1 is a basic diagram of a radio transceiver cooperating with a transponder and using a damping or damping circuit according to the invention, and FIG. 2 is a circuit diagram of an antenna resonant circuit with a damping circuit according to the invention. Explanation of symbols: 10... Radio transceiver; 12... Antenna; 14.
... Grip; 16... Operation switch; 18... Chip; 20... Ferrite rod; 22... Antenna winding; 24... Braking circuit; 26... Responder; 2
8...Antenna resonance circuit.
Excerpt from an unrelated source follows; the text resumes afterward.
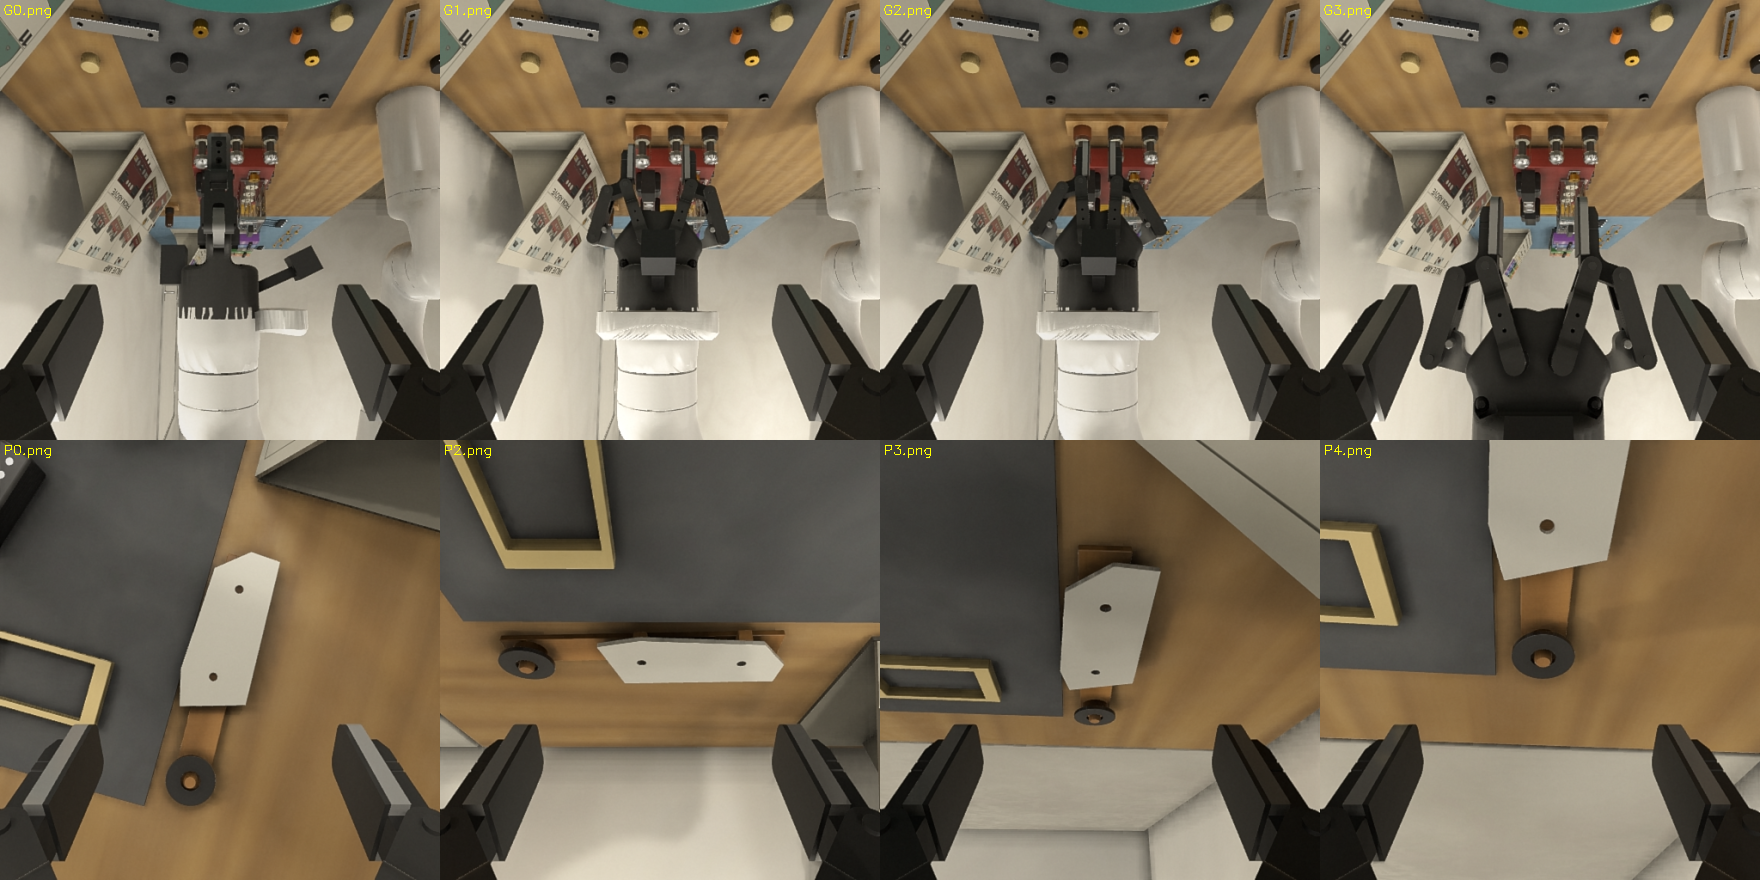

FIG.2

Claims (4)

[Claims] (1) In the transmission stage, time-limited energy-rich H
Control for an antenna resonant circuit of a radio transceiver which transmits an F-interrogation pulse and which, in a reception phase following the transmission phase, attempts to receive said resonance signal coming from a transponder which transmits a high frequency resonance signal in response to reception of the interrogation pulse. a circuit comprising a damping member (R4, R5, R6) adapted to be connected to and disconnected from the antenna resonant circuit and receiving a switching voltage to connect the damping member (R4, R5, R6) to the antenna resonant circuit; Switching device (T4, T5)
a first energy storage element chargeable by the HF interrogation pulse to provide a switching voltage; A braking circuit characterized in that it has a second energy storage element (C2) applied to the switching device (T4, T5). (2) as a capacitance, characterized in that the damping member (R4, R5, R6) is connected in parallel with one of the capacitors (CA1, CA2) of the antenna resonant circuit (20) by means of a switching device (T4, T5); 2. A damping circuit according to claim 1 for an antenna resonant circuit comprising a series circuit of two capacitors. 3. A damping circuit according to claim 1, characterized in that the damping members (R4, R5, R6) are coupled to the antenna resonant circuit (20) via inductive taps. (4) The switching device consists of two field effect transistors (T4, T5) whose gate electrodes are connected together and whose drain-source path is connected to a braking member (R4,
Braking circuit according to claim 1, 2 or 3, characterized in that it is connected in series with R5, R6).